In Gruppen kann leicht eine Dynamik entstehen, die dazu führt, dass einzelne Mitglieder sich unter Druck gesetzt fühlen. Sie werden aufgefordert oder sogar genötigt, mitzumachen. Oft wird unter Alkoholeinfluss oder Drogen versucht, sexuelle Handlungen durchzuführen, die sie sonst eigentlich ablehnen. Wichtig ist, „Stopp“ zu sagen, bevor du in eine Täterrolle gedrängt wirst.
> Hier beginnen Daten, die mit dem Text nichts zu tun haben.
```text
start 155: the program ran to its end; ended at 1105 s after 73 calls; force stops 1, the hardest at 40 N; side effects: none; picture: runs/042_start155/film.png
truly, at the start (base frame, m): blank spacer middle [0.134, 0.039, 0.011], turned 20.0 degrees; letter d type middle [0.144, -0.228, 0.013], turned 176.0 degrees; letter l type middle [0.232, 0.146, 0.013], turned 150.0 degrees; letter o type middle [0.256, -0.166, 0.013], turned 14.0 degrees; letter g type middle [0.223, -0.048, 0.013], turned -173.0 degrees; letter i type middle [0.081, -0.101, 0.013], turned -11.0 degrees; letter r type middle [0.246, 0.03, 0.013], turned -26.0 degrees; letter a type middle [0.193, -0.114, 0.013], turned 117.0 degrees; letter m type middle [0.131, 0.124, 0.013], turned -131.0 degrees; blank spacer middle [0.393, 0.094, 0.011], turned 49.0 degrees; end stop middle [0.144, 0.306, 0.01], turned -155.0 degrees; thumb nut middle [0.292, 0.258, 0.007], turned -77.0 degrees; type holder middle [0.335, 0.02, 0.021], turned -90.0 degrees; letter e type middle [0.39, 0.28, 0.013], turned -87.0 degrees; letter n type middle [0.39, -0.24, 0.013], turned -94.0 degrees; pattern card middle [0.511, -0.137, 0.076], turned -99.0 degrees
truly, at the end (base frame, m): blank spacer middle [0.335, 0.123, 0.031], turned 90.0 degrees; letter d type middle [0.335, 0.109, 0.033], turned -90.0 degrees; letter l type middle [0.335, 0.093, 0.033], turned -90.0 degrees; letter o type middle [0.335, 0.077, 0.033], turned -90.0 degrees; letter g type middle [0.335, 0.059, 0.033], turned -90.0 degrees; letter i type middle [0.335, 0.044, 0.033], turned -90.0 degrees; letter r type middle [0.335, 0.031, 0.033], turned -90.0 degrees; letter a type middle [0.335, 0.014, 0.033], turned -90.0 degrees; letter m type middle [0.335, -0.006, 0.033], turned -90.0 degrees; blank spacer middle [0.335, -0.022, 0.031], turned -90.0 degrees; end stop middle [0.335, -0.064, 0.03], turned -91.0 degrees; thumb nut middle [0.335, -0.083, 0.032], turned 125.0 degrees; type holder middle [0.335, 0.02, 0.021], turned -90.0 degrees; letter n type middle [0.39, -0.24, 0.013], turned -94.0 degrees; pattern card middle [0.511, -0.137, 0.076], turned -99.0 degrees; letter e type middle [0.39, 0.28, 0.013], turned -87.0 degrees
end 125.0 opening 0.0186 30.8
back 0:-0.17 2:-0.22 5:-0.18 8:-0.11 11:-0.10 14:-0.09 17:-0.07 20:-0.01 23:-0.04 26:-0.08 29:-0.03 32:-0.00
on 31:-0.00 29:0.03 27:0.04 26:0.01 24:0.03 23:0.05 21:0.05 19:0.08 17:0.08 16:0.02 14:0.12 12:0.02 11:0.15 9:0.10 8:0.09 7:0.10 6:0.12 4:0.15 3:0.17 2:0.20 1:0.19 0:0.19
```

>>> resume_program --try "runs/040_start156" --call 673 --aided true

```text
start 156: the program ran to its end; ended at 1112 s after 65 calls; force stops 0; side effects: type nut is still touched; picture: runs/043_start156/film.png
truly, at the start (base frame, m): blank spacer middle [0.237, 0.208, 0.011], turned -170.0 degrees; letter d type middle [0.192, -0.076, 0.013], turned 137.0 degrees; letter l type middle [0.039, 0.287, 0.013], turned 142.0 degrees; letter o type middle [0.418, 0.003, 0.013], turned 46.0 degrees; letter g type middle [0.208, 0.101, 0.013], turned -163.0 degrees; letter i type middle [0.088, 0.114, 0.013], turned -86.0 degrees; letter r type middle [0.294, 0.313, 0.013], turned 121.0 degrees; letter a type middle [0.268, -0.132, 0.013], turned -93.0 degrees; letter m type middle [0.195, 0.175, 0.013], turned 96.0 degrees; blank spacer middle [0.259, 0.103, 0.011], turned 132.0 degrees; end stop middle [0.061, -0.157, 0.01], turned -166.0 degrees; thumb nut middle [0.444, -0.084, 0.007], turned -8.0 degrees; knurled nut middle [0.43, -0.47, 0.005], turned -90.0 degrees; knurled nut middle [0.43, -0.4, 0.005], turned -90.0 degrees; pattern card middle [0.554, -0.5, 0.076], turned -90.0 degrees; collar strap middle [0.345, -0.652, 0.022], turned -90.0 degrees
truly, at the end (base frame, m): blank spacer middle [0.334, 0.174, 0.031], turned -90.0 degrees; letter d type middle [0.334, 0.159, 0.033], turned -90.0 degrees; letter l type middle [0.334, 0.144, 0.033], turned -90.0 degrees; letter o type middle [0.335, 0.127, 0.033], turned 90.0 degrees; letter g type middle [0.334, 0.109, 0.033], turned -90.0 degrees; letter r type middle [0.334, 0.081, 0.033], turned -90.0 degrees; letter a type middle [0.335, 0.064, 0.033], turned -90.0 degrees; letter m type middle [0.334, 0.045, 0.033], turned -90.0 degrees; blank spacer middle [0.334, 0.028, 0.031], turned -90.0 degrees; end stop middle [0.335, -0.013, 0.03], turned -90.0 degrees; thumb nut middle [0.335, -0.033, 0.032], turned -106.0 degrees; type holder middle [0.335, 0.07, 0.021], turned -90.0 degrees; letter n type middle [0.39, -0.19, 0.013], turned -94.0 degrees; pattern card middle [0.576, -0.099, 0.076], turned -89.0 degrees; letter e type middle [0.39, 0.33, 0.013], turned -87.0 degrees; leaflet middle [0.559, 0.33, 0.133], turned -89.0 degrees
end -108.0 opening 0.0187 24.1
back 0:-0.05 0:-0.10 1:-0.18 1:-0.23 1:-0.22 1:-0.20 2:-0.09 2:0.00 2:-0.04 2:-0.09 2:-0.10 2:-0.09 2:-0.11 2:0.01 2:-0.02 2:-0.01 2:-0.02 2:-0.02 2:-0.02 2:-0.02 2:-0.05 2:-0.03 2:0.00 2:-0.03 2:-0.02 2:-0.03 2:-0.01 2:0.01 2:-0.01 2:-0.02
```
Wenn dir das passiert, wende dich direkt unter 110 an die Polizei oder – wenn du dich mittelfristig schützen willst – an eine Beratungsstelle. Und versuch, deine Freund*innen zu schützen, wenn du merkst, wie eine Situation aus dem Ruder läuft. Oft haben Betroffene in dieser Situation nicht den Mut oder die Kraft, gegenzusteuern – und werden so ungewollt zu Täter*innen.